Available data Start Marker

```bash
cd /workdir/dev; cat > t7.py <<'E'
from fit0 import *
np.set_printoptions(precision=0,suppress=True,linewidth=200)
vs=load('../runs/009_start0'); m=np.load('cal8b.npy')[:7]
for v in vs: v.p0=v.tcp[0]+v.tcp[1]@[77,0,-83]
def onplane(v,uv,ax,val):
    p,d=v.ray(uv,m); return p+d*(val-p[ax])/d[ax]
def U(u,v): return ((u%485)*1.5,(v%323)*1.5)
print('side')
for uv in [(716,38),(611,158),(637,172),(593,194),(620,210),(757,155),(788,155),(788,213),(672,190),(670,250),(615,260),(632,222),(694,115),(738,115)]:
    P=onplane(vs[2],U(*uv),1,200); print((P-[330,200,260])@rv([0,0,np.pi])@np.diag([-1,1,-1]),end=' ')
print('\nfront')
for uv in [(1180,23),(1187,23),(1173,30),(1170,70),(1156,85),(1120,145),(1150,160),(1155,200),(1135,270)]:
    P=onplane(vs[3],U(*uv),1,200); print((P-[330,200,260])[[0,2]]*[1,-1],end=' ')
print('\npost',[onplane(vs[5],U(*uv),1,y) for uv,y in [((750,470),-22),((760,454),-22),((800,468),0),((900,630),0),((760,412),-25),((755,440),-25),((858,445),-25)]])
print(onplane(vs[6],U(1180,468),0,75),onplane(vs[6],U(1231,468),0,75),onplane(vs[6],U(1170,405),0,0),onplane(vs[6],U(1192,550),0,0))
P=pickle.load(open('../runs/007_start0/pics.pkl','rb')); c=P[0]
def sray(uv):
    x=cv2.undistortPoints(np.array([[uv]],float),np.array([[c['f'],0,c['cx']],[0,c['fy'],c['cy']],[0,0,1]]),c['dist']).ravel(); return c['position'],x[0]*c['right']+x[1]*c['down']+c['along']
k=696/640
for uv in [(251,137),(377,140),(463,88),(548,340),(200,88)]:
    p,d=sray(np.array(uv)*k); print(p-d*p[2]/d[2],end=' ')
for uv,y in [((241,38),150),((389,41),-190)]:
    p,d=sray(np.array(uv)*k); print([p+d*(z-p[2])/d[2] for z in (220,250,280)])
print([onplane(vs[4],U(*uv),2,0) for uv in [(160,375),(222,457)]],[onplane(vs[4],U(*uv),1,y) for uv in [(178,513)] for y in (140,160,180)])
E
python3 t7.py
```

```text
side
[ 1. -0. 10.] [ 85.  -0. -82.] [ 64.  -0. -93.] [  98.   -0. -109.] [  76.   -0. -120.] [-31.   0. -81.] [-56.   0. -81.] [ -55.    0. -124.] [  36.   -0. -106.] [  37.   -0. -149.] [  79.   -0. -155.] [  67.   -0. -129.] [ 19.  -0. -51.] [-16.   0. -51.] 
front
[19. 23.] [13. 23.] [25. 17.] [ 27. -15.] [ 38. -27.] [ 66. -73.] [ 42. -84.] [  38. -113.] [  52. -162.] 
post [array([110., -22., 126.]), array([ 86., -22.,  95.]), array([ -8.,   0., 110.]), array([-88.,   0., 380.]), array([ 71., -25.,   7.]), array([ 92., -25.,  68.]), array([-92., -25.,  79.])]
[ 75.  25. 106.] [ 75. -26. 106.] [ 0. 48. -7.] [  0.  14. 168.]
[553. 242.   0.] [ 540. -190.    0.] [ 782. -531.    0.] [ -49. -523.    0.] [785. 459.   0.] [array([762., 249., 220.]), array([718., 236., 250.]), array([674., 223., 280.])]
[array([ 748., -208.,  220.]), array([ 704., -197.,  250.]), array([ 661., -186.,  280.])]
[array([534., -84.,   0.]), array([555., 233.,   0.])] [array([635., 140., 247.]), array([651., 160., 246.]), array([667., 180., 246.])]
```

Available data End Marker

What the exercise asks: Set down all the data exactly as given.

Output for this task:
```bash
cd /workdir/dev; cat > t7.py <<'E'
from fit0 import *
np.set_printoptions(precision=0,suppress=True,linewidth=200)
vs=load('../runs/009_start0'); m=np.load('cal8b.npy')[:7]
for v in vs: v.p0=v.tcp[0]+v.tcp[1]@[77,0,-83]
def onplane(v,uv,ax,val):
    p,d=v.ray(uv,m); return p+d*(val-p[ax])/d[ax]
def U(u,v): return ((u%485)*1.5,(v%323)*1.5)
print('side')
for uv in [(716,38),(611,158),(637,172),(593,194),(620,210),(757,155),(788,155),(788,213),(672,190),(670,250),(615,260),(632,222),(694,115),(738,115)]:
    P=onplane(vs[2],U(*uv),1,200); print((P-[330,200,260])@rv([0,0,np.pi])@np.diag([-1,1,-1]),end=' ')
print('\nfront')
for uv in [(1180,23),(1187,23),(1173,30),(1170,70),(1156,85),(1120,145),(1150,160),(1155,200),(1135,270)]:
    P=onplane(vs[3],U(*uv),1,200); print((P-[330,200,260])[[0,2]]*[1,-1],end=' ')
print('\npost',[onplane(vs[5],U(*uv),1,y) for uv,y in [((750,470),-22),((760,454),-22),((800,468),0),((900,630),0),((760,412),-25),((755,440),-25),((858,445),-25)]])
print(onplane(vs[6],U(1180,468),0,75),onplane(vs[6],U(1231,468),0,75),onplane(vs[6],U(1170,405),0,0),onplane(vs[6],U(1192,550),0,0))
P=pickle.load(open('../runs/007_start0/pics.pkl','rb')); c=P[0]
def sray(uv):
    x=cv2.undistortPoints(np.array([[uv]],float),np.array([[c['f'],0,c['cx']],[0,c['fy'],c['cy']],[0,0,1]]),c['dist']).ravel(); return c['position'],x[0]*c['right']+x[1]*c['down']+c['along']
k=696/640
for uv in [(251,137),(377,140),(463,88),(548,340),(200,88)]:
    p,d=sray(np.array(uv)*k); print(p-d*p[2]/d[2],end=' ')
for uv,y in [((241,38),150),((389,41),-190)]:
    p,d=sray(np.array(uv)*k); print([p+d*(z-p[2])/d[2] for z in (220,250,280)])
print([onplane(vs[4],U(*uv),2,0) for uv in [(160,375),(222,457)]],[onplane(vs[4],U(*uv),1,y) for uv in [(178,513)] for y in (140,160,180)])
E
python3 t7.py
```

```text
side
[ 1. -0. 10.] [ 85.  -0. -82.] [ 64.  -0. -93.] [  98.   -0. -109.] [  76.   -0. -120.] [-31.   0. -81.] [-56.   0. -81.] [ -55.    0. -124.] [  36.   -0. -106.] [  37.   -0. -149.] [  79.   -0. -155.] [  67.   -0. -129.] [ 19.  -0. -51.] [-16.   0. -51.] 
front
[19. 23.] [13. 23.] [25. 17.] [ 27. -15.] [ 38. -27.] [ 66. -73.] [ 42. -84.] [  38. -113.] [  52. -162.] 
post [array([110., -22., 126.]), array([ 86., -22.,  95.]), array([ -8.,   0., 110.]), array([-88.,   0., 380.]), array([ 71., -25.,   7.]), array([ 92., -25.,  68.]), array([-92., -25.,  79.])]
[ 75.  25. 106.] [ 75. -26. 106.] [ 0. 48. -7.] [  0.  14. 168.]
[553. 242.   0.] [ 540. -190.    0.] [ 782. -531.    0.] [ -49. -523.    0.] [785. 459.   0.] [array([762., 249., 220.]), array([718., 236., 250.]), array([674., 223., 280.])]
[array([ 748., -208.,  220.]), array([ 704., -197.,  250.]), array([ 661., -186.,  280.])]
[array([534., -84.,   0.]), array([555., 233.,   0.])] [array([635., 140., 247.]), array([651., 160., 246.]), array([667., 180., 246.])]
```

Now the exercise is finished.